We got ripped off, so let’s do it again

The proposed auto industry rescue is phase I of part II of the big rip-off.

After years of letting the Bush administration to push through terrible legislation and start a war by using fear and forecasts of fictional dire consequences for not doing what he wanted, Congress did it again with the $700 billion financial services bailout.

After realizing that Treasure Secretary Henry Paulson and buddies from Goldman-Sachs didn’t really know what they were doing and weren’t doing what they said they would, Congress finally got smart: now our august representatives are going allow the auto industry to rip us off for much less.

At first.

The real bill will come later, after Congress has committed to paying it through this unscrutinized, details-later bad idea of a bailout.

Want to rescue the auto industry? The merits of that can be debated from here to Toyota. But it is just totally crazy to agree to a $35 billion bailout, with conditions the automakers must meet to come later, knowing that the $35 billion is just a down payment on an unquantified much, much larger amount that may not be enough to provide the salvation the auto executives seek anyway.

Bailout blues

It’s odd, isn’t it, how the bailout kept expanding — first the government was going to buy mortgage debt, now it is going to buy just about any distressed financial instrument — but the price tag never budged above that $700 billion. Somebody isn’t playing straight with us.

Now a deal is near (again) so our elected Congress people can come home and tell us what a good job they did on our behalf. The deal isn’t done, though. According to the New York Times:

Among the last sticking points was an unexpected and bitter fight over how to pay for any losses that taxpayers may experience after distressed debt has been purchased and resold.

Democrats had pushed for a fee on securities transactions, essentially a tax on financial firms, saying it was fitting that they contribute to the cost.

In the end, lawmakers and the administration opted to leave the decision to the next president, who must present a proposal to Congress to pay for any losses.

What a shameful cop-out.

Borrowing a bailout!!?

This is crazy — the Bush administration wants to borrow its way out of the financial mess it did so much to help create? No muss, no fuss — just put it on the balance sheet and pretend it’s not real, sort of like how the administration treats the cost of the Iraq war. No one has to sacrifice, not a single program gets cut. There’s just one little detail missing though — how does all that money get repaid?

Robert Preston, business editor of the BBC, puts the $700 billion Bush is seeking in start-up funds in perspective:

That $700bn is about 35 per cent more than the entire annual budget of the US defence department.

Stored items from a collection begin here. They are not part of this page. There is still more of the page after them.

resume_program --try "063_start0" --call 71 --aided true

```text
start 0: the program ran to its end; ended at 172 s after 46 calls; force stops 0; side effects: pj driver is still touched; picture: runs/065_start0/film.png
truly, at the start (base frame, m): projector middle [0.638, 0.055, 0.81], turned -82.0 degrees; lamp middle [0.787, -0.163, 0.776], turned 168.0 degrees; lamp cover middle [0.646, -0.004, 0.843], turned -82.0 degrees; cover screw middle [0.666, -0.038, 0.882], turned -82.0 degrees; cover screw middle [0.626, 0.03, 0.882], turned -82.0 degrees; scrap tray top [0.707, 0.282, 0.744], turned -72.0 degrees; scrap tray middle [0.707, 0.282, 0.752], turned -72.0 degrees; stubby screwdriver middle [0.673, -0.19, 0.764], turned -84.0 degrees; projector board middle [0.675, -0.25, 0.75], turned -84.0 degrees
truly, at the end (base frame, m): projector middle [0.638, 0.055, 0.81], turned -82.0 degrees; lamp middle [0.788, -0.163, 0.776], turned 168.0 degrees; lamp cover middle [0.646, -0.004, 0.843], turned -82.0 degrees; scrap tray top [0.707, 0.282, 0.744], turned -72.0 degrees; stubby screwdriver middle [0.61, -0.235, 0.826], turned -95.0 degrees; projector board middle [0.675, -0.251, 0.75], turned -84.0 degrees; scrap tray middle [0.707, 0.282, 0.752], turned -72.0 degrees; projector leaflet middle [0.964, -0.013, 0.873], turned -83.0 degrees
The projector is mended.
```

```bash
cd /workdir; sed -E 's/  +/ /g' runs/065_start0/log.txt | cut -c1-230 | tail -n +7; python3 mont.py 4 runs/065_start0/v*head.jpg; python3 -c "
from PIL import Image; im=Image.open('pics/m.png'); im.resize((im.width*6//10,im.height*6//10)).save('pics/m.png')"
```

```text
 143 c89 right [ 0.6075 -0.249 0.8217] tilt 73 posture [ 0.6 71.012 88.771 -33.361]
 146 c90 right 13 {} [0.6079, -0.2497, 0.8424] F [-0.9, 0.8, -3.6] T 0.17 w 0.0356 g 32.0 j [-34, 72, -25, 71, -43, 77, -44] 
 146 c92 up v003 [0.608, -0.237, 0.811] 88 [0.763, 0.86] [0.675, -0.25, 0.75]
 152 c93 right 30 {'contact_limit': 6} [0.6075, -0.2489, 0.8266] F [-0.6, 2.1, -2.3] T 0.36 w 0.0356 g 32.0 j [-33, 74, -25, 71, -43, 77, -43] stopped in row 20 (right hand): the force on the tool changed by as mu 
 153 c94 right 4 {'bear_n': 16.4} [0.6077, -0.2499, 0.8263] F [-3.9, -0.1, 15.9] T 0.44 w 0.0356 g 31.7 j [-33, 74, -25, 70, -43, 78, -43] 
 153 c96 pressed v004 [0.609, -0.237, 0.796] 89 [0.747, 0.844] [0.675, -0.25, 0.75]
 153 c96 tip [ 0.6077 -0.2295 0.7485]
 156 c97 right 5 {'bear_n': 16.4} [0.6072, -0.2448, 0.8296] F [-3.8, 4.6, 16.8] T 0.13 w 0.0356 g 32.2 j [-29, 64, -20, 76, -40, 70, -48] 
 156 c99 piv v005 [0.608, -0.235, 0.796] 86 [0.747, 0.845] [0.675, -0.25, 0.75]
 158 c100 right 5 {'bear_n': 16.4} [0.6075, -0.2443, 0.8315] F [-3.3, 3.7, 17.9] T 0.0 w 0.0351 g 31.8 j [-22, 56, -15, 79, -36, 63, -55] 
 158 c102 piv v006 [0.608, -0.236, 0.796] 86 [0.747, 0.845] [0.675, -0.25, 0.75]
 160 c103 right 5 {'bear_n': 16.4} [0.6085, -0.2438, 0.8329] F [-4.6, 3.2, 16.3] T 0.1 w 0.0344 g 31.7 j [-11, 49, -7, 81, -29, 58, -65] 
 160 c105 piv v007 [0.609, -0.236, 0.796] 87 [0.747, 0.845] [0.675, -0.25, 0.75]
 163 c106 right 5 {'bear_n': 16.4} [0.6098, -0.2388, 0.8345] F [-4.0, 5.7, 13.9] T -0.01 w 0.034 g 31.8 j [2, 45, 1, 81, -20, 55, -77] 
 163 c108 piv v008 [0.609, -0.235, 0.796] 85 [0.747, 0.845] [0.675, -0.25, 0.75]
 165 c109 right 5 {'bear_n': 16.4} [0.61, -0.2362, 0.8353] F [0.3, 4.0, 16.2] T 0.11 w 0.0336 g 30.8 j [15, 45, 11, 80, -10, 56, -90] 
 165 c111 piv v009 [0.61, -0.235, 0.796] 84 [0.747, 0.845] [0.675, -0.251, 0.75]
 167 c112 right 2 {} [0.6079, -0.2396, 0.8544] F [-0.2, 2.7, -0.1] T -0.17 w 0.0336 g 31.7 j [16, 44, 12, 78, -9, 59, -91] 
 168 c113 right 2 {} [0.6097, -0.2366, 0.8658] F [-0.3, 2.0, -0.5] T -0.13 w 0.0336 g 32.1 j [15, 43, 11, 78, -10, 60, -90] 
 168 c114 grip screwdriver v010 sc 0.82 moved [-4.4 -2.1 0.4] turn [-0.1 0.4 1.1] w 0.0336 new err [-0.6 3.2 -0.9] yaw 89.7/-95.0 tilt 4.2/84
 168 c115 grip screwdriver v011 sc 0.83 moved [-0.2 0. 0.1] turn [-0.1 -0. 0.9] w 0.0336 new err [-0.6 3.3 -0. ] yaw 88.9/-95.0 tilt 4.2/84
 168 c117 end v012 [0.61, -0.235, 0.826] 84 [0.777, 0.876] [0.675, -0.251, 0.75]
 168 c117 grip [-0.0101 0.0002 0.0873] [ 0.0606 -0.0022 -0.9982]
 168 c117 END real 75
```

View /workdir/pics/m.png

And to facilitate the funding, the statutory ceiling on US public debt is being raised from $10.6 trillion to $11.3 trillion a rise of 6.6 per cent – which puts this ceiling at around a fifth less than the entire annual output of the US economy.

Treasury Secretary Henry Paulson, formerly the hugely-compensated head of the Wall Street investment firm Goldman Sachs, would have enormous discretion in using this money under the plan, according to the New York Times.

The administration’s proposal, laid out in a three-page plan, would place no restrictions on the administration other than requiring semiannual reports to Congress, granting the Treasury secretary unprecedented power to buy and resell mortgage debt.

Didn’t we learn our lessons about giving Bush broad powers in the Iraq/torture/illegal spying scandals that sprang from the broad powers he was given and claimed after 9/11? Haven’t we seen enough cronyism and corruption in this administration to make sure there are plenty of safeguards in place in how this money gets distributed?

This proposal needs careful review, but it’s more likely that Congress will again abandon its oversight role. From the Times:

Congressional leaders are hoping to recess at the end of the week for the fall elections, after approving the bailout and a budget measure to keep the government running.

This financial mess isn’t going to be easy to deal with. Moving quickly and blindly isn’t going to make things better.